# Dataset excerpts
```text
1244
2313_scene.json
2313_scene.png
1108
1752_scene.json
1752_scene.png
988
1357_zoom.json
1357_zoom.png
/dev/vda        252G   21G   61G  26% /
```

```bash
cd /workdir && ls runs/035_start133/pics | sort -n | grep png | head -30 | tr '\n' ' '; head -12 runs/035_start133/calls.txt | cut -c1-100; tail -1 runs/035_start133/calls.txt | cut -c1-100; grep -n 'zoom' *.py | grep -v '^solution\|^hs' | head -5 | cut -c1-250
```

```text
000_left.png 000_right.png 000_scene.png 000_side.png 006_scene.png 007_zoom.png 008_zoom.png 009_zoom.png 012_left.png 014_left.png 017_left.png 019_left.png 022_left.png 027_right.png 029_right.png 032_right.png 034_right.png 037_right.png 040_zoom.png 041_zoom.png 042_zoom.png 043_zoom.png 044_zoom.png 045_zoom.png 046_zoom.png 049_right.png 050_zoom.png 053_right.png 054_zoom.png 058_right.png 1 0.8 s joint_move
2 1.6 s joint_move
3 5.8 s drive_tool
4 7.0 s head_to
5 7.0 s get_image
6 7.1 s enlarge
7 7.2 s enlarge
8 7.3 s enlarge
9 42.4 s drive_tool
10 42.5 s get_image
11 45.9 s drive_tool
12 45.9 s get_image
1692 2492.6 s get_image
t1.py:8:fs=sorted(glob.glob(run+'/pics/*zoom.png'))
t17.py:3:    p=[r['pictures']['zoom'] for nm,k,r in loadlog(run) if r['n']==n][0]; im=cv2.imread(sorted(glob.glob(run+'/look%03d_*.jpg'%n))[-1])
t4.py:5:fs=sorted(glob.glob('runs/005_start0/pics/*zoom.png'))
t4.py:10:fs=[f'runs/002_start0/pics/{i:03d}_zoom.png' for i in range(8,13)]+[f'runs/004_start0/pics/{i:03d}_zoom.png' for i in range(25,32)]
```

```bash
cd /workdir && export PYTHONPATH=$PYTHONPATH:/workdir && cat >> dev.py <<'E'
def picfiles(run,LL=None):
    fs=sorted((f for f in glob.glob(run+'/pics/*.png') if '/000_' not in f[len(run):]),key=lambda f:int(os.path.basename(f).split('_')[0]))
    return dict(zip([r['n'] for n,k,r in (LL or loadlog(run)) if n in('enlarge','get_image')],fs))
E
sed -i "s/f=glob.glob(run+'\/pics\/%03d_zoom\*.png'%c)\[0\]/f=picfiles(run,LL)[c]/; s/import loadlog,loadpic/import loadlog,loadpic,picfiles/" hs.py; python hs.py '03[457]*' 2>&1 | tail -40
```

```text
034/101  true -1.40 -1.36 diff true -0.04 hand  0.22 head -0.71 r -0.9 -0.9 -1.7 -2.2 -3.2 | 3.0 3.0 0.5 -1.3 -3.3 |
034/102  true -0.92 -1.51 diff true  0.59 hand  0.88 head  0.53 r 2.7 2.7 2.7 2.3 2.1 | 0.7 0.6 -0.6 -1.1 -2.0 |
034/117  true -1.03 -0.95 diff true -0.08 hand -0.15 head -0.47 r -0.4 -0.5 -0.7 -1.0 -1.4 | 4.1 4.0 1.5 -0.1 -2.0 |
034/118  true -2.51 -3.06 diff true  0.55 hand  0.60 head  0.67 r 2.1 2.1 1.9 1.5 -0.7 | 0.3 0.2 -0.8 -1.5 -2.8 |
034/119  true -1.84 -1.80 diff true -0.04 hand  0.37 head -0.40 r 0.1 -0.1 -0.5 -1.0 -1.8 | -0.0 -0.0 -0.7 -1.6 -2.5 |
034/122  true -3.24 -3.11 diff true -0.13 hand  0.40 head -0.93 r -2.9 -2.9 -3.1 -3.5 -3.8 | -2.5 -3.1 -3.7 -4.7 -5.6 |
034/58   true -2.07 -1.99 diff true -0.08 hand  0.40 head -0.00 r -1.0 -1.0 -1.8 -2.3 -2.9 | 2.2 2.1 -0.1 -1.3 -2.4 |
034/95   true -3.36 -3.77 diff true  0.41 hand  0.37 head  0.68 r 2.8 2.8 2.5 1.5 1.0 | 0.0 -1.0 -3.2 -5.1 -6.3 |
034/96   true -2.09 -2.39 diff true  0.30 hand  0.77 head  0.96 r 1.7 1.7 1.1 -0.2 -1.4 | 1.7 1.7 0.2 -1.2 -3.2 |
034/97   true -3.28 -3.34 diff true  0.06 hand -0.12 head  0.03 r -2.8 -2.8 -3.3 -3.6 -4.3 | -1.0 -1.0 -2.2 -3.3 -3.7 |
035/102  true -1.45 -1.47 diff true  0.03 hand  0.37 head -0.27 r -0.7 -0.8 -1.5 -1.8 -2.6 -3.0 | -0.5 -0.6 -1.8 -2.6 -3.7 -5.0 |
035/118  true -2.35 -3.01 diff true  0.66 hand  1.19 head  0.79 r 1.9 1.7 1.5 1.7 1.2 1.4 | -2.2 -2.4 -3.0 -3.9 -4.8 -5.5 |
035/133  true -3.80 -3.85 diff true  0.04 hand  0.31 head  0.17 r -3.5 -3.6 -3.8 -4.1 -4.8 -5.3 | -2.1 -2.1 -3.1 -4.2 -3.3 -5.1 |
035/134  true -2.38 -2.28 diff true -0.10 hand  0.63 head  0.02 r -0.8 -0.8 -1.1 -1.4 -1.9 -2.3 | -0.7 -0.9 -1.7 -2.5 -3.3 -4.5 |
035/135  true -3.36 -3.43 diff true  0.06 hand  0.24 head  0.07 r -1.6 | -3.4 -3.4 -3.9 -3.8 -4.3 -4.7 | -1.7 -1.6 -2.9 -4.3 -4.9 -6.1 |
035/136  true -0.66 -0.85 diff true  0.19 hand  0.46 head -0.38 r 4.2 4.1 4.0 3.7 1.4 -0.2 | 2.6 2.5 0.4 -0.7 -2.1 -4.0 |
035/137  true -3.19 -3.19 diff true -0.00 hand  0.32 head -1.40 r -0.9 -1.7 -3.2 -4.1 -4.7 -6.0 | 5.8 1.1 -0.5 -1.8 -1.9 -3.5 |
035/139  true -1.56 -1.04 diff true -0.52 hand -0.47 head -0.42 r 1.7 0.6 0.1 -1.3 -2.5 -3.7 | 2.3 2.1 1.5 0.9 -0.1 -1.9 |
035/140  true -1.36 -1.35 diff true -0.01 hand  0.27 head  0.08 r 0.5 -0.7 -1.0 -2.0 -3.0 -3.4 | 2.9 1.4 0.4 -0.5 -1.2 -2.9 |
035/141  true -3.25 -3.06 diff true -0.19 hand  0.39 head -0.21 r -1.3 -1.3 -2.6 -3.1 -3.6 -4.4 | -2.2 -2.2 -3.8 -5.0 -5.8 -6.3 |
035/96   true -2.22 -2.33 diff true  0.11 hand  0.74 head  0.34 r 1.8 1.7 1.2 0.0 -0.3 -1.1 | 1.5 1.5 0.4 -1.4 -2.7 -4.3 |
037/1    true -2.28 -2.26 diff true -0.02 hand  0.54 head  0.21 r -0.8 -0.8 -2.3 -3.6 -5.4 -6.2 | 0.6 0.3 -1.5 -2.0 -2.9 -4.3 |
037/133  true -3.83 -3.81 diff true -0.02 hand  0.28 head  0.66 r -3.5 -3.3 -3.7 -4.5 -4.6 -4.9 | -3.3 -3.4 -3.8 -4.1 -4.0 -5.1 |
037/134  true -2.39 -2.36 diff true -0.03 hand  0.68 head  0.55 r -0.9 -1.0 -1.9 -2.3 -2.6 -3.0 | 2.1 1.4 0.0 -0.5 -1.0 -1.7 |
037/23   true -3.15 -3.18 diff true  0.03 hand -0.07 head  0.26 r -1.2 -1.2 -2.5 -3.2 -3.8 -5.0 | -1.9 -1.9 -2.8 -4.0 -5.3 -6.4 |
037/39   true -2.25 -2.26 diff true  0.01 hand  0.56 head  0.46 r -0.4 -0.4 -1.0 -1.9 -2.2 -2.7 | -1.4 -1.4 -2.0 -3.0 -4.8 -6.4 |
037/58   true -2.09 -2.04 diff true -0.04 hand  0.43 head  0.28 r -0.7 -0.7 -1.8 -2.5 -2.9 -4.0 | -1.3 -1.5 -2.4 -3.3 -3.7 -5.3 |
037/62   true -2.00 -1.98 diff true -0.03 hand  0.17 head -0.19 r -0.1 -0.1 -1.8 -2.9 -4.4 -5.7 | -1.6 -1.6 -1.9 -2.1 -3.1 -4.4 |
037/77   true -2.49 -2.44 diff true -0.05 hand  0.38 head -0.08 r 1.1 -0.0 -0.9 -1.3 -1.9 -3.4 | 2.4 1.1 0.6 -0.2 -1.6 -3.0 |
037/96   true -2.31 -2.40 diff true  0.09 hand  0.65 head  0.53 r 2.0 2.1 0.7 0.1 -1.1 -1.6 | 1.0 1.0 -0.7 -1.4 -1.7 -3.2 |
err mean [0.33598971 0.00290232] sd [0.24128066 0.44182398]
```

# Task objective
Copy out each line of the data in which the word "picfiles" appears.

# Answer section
def picfiles(run,LL=None):
sed -i "s/f=glob.glob(run+'\/pics\/%03d_zoom\*.png'%c)\[0\]/f=picfiles(run,LL)[c]/; s/import loadlog,loadpic/import loadlog,loadpic,picfiles/" hs.py; python hs.py '03[457]*' 2>&1 | tail -40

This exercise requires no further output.